« Ô drapeau de Wagram ! ô pays de Voltaire !
Puissance, liberté, vieil honneur militaire,
Principes, droits, pensée, ils font en ce
moment
De toute cette gloire un vaste abaissement.
»
Victor Hugo, Les Châtiments.
Il y a quelques jours, Laurent
Pinsolle publiait un article sur l’état actuel de la Libye et les
conséquences du droit d’ingérence. C’est également l’occasion de se remémorer
un autre territoire, complètement oublié des médias : la
Bosnie-Herzégovine.
Un pays à la dérive
En 1995, les accords de Dayton
mettent fin (provisoirement : 4 ans plus tard aura lieu la guerre du
Kosovo) à la guerre issue de la dislocation de l’ex-Yougoslavie. Ils instituent
de fait un Etat pluriethnique, composé d’une fédération d’Etat, eux-mêmes basés
sur l’homogénéité ethnique. Ces mêmes accords instituent de manière transitoire
un poste de Haut représentant en Bosnie-Herzégovine, placé sous l’autorité du
Conseil de sécurité des Nations Unies. Sauf que presque 20 ans plus tard, la
« transition » perdure et la fonction de Haut représentant est
toujours en place. Celui-ci a même, en violation des accords initiaux,
considérablement accru ses pouvoirs puisqu’il cumule l’ensemble des
prérogatives exécutives, se transformant de facto en techno-autocrate. Il peut
ainsi annuler n’importe quelle décision prise par les instances politiques
bosniennes ou imposer les siennes. Ce dont il ne se prive pas. Le
« Prince » a ainsi, unilatéralement, décidé de la mise en place de
plaques d’immatriculation communes, d’un passeport unique, d’une monnaie
alignée sur l’Euro, d’une loi sur la citoyenneté, des couleurs du drapeau ou
encore de révocations de plusieurs responsables locaux pourtant
démocratiquement élus. La guerre menée au nom du droit des peuples à disposer
d’eux-mêmes a donc, paradoxalement, accouchée d’un régime politique (ou plutôt
apolitique, puisque pris étymologiquement le mot « politique » n’a
ici plus de sens) complètement autocratique, soumis au fait du
« Prince », sorte de « bien aimé leader » de la communauté
internationale, étranger au pays de surcroit (le titulaire actuel, Valentin
Inzko, est autrichien ; son prédécesseur, Miroslav Lajcak était slovaque).
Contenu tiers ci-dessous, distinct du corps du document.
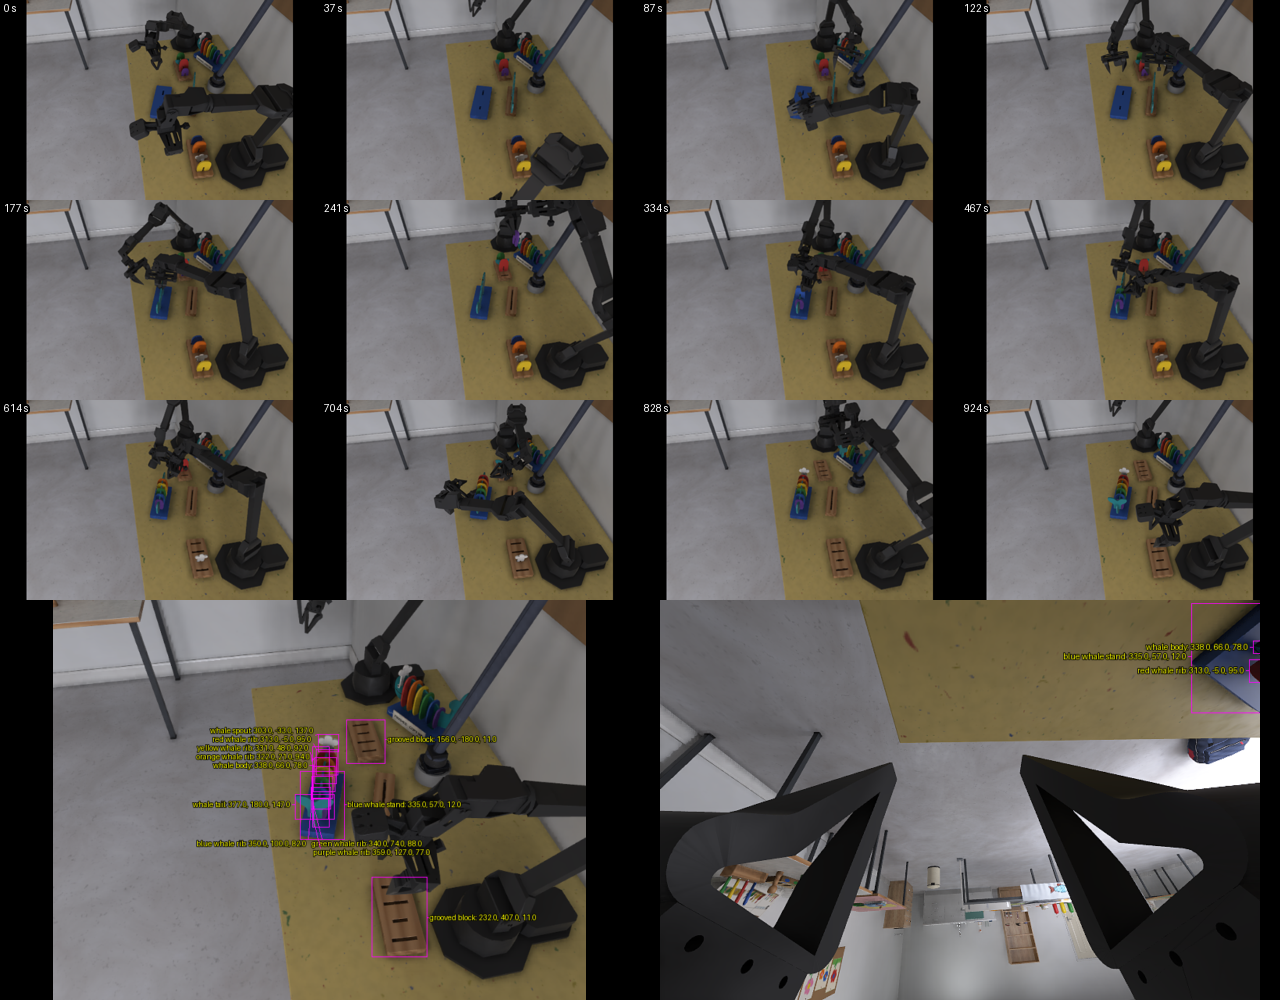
A côté de cela, la Russie de Vladimir Poutine passe pour une douce démocratie.
Par ailleurs, la terre d’origine
de Zlatan Ibrahimovic reste soumise à de très fortes tensions, pas seulement
ethniques (les Serbes réclament toujours leur rattachement à la Serbie voisine
et les nationalistes croates sont en constante progression) mais aussi sociales :
dans l’indifférence presque complète de nos médias nationaux des
manifestations, parfois très violentes et durement réprimées, se succèdent
depuis le début de l’année. Le système électoral mis en place est foncièrement
discriminatoire puisqu’il contraint les candidats à déclarer leur appartenance
ethnique (bosniaque, croate ou serbe), au point d’en attirer les foudres de la
Cour européenne des Droits de l’Homme[i]. Le chômage
demeure très élevé (27%
en 2013) et la corruption endémique, seules les perfusions financières de
l’Union européenne et du FMI évitent probablement l’effondrement.
Presque 20 ans après, l’échec de
la « communauté internationale » est patent.